We are in the middle of creating some market research and consumer insight content for this website. Anyone working in marketing gains some experience in this area. But not everyone visiting this site will have worked in marketing. So how do you explain market research and consumer insights to non-marketing people? How do you go about working with market researchers and research agencies? And why is that when you work with them, very often market researchers drive you crazy?
So first off, there’s that name – consumer insights. Most non-marketers probably know the subject better as market research. Putting both terms in Google Trends shows that “Market Research” appears 60 times more often than “Consumer Insight” as a search term. So with the philosophy of marketing being about giving people what they want, we are going to use “Market Research” as the main way of referring to this subject.
People who work in consumer insights / market research often prefer the term ‘consumer insights’. It’s ironic that ;the voice of the consumer’ find it hard to use the term that their own internal consumer use.
Working with market researchers
This got us thinking. Why do ‘market researchers’ not like calling themselves ‘market researchers’? We see two reasons.
1. Market research has become associated with intrusive behaviours. The ‘on the street with a clipboard’ crew who get in your way when you’re running to catch that bus. There’s the ‘hey, we just calling right when you are in the middle of making dinner to see if you’d answer questions on home insurance’ bunch too. Consumers are suspicious these guys are using ‘market research’ as a way to sell you stuff right? The industry has got much better at weeding out intrusive behaviours like this, but the public perception of market research still persists. We can see this as a valid reason for wanting to be not be called “market research”.
2. However, there’s also the type of people who are attracted into working in consumer insights. We base this admittedly un-statistically verified perception on the experience of working with probably around a few hundred ‘consumer insight’ people over the years. Almost without fail, you’ll find that people who work in this area are smart and technically knowledgeable. It does take a certain amount of expertise and skill to do market research properly. But OMG, don’t they just love reminding you of how smart and knowledgeable they are?
Nine times out of ten, you’ll find smug cleverness that runs through market research professionals. “Oh no no no, you can’t possibly conclude that from this report” they tell you. Because some other report from 2 years ago stated something completely different. ‘Oh, of course, 3 months data is not nearly enough to mark this out as a trend, we’ll need at least another 9 months before we can confirm the assumption” they’ll tell you. With a slightly superior air like the teacher at school correcting you on getting something wrong.
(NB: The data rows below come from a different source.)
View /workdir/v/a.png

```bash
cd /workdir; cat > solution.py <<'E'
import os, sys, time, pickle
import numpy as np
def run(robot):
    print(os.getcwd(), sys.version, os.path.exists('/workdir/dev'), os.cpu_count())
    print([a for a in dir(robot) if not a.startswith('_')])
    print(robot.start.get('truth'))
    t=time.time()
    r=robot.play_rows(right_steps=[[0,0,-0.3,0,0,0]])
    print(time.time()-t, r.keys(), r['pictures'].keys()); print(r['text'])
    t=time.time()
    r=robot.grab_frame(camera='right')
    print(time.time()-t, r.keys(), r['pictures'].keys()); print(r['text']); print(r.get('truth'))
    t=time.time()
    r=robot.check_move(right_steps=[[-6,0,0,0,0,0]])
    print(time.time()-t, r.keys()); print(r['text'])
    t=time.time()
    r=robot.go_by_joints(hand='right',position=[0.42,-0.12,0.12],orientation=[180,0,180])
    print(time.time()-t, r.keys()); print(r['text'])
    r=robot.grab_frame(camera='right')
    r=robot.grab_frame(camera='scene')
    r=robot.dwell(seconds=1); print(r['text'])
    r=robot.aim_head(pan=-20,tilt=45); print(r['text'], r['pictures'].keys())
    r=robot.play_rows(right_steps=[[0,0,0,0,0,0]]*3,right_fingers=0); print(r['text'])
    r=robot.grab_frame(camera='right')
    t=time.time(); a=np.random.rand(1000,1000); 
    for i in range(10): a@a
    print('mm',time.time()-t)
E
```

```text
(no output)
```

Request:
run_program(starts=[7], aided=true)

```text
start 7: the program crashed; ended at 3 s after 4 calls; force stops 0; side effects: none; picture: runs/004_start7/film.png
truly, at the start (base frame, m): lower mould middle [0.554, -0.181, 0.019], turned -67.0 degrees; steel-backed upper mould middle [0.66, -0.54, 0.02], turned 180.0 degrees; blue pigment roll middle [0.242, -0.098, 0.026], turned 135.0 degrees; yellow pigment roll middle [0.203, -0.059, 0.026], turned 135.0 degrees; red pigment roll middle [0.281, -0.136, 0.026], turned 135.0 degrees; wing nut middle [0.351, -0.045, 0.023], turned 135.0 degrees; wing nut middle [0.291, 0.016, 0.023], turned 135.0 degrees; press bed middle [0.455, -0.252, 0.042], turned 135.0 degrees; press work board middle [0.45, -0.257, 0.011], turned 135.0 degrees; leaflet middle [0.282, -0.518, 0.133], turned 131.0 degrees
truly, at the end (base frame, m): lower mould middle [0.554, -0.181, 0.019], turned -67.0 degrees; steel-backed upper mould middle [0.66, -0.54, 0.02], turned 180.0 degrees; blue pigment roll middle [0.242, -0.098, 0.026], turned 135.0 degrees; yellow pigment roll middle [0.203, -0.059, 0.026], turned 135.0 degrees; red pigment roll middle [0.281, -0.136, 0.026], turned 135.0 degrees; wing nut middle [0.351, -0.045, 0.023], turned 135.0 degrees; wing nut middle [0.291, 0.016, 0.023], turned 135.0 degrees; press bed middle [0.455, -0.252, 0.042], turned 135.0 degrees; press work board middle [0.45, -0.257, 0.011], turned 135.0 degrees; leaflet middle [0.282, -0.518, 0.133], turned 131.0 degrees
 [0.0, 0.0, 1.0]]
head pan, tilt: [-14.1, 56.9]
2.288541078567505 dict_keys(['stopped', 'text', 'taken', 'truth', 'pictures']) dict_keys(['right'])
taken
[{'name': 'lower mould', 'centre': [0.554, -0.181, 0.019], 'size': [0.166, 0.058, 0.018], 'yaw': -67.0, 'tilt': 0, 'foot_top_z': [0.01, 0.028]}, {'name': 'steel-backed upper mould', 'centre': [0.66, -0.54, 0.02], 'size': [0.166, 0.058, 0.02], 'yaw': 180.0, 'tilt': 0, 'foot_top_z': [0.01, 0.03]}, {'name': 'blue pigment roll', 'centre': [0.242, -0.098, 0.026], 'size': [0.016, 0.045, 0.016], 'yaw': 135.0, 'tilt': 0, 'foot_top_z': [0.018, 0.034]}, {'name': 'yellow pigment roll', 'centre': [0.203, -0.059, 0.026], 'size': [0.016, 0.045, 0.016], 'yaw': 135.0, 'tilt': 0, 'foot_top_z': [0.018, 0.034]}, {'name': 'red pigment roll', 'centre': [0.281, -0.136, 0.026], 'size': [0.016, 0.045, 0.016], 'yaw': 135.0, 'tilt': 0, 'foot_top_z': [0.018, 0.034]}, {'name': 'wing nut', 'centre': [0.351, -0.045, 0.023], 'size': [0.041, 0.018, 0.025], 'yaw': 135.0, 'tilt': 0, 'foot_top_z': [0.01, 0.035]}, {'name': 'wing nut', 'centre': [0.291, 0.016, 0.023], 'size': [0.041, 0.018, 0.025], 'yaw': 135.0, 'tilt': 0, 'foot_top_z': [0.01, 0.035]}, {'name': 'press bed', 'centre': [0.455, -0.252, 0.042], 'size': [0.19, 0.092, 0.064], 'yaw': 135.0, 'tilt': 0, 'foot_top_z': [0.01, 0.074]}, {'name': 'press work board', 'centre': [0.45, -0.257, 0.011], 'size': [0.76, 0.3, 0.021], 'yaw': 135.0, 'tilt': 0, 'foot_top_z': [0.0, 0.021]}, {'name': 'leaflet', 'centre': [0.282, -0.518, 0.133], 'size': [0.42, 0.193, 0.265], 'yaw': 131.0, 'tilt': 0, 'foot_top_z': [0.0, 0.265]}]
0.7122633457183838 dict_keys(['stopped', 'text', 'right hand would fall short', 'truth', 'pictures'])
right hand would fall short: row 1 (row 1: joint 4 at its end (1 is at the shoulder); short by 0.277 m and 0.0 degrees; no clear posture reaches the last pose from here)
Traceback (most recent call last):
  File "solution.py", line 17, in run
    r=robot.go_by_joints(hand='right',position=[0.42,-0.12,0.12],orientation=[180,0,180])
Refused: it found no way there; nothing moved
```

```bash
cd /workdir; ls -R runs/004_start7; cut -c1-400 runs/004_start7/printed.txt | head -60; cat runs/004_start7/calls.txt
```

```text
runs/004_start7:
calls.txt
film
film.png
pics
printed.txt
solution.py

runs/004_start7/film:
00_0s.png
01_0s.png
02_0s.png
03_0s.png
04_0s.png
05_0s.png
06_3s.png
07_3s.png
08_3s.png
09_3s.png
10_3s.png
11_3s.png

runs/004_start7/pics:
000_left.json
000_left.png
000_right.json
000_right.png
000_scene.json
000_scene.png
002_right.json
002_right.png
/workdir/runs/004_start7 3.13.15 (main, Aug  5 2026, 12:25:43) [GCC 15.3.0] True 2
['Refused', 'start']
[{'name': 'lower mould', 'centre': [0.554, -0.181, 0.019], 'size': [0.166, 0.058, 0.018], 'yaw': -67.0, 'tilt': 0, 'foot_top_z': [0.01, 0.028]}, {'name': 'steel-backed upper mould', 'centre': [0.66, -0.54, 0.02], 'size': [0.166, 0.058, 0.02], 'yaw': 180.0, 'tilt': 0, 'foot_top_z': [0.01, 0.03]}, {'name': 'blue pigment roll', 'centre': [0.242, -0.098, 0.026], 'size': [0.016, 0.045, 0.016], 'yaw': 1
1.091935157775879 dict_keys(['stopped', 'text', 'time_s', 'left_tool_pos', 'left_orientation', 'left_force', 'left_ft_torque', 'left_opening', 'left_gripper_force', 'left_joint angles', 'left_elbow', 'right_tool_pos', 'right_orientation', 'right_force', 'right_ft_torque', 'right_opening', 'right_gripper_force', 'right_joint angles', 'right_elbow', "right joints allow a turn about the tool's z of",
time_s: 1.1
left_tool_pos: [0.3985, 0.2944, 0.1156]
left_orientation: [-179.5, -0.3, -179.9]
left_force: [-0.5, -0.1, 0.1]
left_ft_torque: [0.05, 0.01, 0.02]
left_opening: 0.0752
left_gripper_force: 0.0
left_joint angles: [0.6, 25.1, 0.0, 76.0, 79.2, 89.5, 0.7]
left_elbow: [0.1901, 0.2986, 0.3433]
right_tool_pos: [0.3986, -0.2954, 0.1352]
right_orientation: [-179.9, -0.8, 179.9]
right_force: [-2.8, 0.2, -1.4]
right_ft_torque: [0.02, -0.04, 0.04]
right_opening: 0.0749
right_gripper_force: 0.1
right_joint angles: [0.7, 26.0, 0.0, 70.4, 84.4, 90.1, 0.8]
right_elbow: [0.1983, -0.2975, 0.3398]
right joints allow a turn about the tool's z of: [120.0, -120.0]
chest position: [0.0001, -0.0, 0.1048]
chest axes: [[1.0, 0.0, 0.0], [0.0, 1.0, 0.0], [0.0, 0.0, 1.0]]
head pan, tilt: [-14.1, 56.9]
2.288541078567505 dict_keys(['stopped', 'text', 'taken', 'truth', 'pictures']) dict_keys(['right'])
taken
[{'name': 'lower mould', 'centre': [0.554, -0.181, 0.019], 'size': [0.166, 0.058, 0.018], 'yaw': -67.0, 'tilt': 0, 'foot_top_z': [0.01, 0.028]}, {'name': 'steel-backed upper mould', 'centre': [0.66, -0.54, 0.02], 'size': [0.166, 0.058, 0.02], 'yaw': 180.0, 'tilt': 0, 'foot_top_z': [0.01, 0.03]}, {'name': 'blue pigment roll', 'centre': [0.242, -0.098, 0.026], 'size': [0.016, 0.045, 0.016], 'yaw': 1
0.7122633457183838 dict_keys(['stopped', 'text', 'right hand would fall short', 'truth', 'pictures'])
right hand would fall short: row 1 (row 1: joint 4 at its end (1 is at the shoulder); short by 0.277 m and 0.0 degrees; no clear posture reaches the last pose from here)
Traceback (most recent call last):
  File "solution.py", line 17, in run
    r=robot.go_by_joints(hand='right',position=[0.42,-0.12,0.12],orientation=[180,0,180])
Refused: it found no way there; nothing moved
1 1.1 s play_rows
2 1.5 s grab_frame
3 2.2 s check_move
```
Thanks.
The 3 traits of market researchers that will drive you crazy
Well, actually, these are 3 traits of market researchers that drive us crazy as long-term customers of market research professionals. But we don’t think we’ll be alone in calling these out.
Long long long reports
50+ pages seems to be the norm. But we’ve seen reports (with appendices) reach up towards 300 pages in some cases – which end up getting filed in a drawer or a shared drive somewhere never to be read again. And why do you waste the first 20 pages / 20 minutes going over the methodology? That should have all been agreed up front and is worth about 5 minutes at the most.
Recommendations that fall into the ‘damn obvious’ camp – “this brand needs to grow awareness / consideration / trial’ etc” – well, duh. Or are meaningless. Our favourite ever when one very junior agency person told us “this brand needs to do more to grow sales” (er, what did you think we were trying to do?). Also, recommendations that are not actually connected in to the realities of the brand owner – particularly if connected to for example price/cost considerations or investments required in advertising or NPD.
Fear of committing to a decision
So many hypotheses but frequently, no actual commitment to a recommendation. This ‘might’ be the case, or that ‘could’ be true. Well, we probably knew that before you did the market research, wasn’t the point of the research to give us more certainty?
Now anyone working in market research reading this might be feeling a rising sense of indignation. You might be ready to throw back the ‘you can’t say that about all market researchers’ (of course, what they would actually say would be ‘you can’t say that about all consumer insight people’). And they’d be right. But we can say it about most market researchers. We’ll get back to you with the statistically robust sample later.
The one thing we wished market researchers did more often
That’s not to say, we haven’t met people working in market research who have been commercially savvy and decisive. But we’ve generally always found the best ones, have spent some time doing something else in their career other than being a market researcher. A few years as a brand manager or marketing manager, and then go back into market research. Those type of people are actually quite rare, but every one of them we’ve come across has been able to make much better recommendations back into marketing teams.
We don’t mean to beat up too much on market researchers, (though it’s fun). When they get it right, they fulfil a very important purpose for the business. Their insights can generate activities worth millions of dollars or stop ideas doomed to failure ever getting off the ground. But if only they could work harder on really talking like consumers, they’d have so much more impact on the marketing teams they work with.